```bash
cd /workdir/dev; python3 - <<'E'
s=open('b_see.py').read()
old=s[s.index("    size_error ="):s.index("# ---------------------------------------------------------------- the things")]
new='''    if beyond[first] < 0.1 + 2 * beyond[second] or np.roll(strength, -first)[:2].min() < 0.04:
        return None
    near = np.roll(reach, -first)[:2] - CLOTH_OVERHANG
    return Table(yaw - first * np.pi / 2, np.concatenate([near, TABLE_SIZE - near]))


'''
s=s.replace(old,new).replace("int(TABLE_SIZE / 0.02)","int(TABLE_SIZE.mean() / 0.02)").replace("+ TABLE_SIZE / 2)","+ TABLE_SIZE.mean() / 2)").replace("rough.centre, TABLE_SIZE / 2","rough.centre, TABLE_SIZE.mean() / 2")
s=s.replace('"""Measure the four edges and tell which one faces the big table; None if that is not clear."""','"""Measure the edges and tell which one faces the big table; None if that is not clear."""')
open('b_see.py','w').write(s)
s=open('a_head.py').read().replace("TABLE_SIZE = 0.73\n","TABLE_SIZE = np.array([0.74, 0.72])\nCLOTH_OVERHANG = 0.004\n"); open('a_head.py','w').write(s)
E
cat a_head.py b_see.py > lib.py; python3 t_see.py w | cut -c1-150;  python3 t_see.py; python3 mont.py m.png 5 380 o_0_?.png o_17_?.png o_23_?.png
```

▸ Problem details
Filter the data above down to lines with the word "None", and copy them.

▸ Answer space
        return None
s=s.replace('"""Measure the four edges and tell which one faces the big table; None if that is not clear."""','"""Measure the edges and tell which one faces the big table; None if that is not clear."""')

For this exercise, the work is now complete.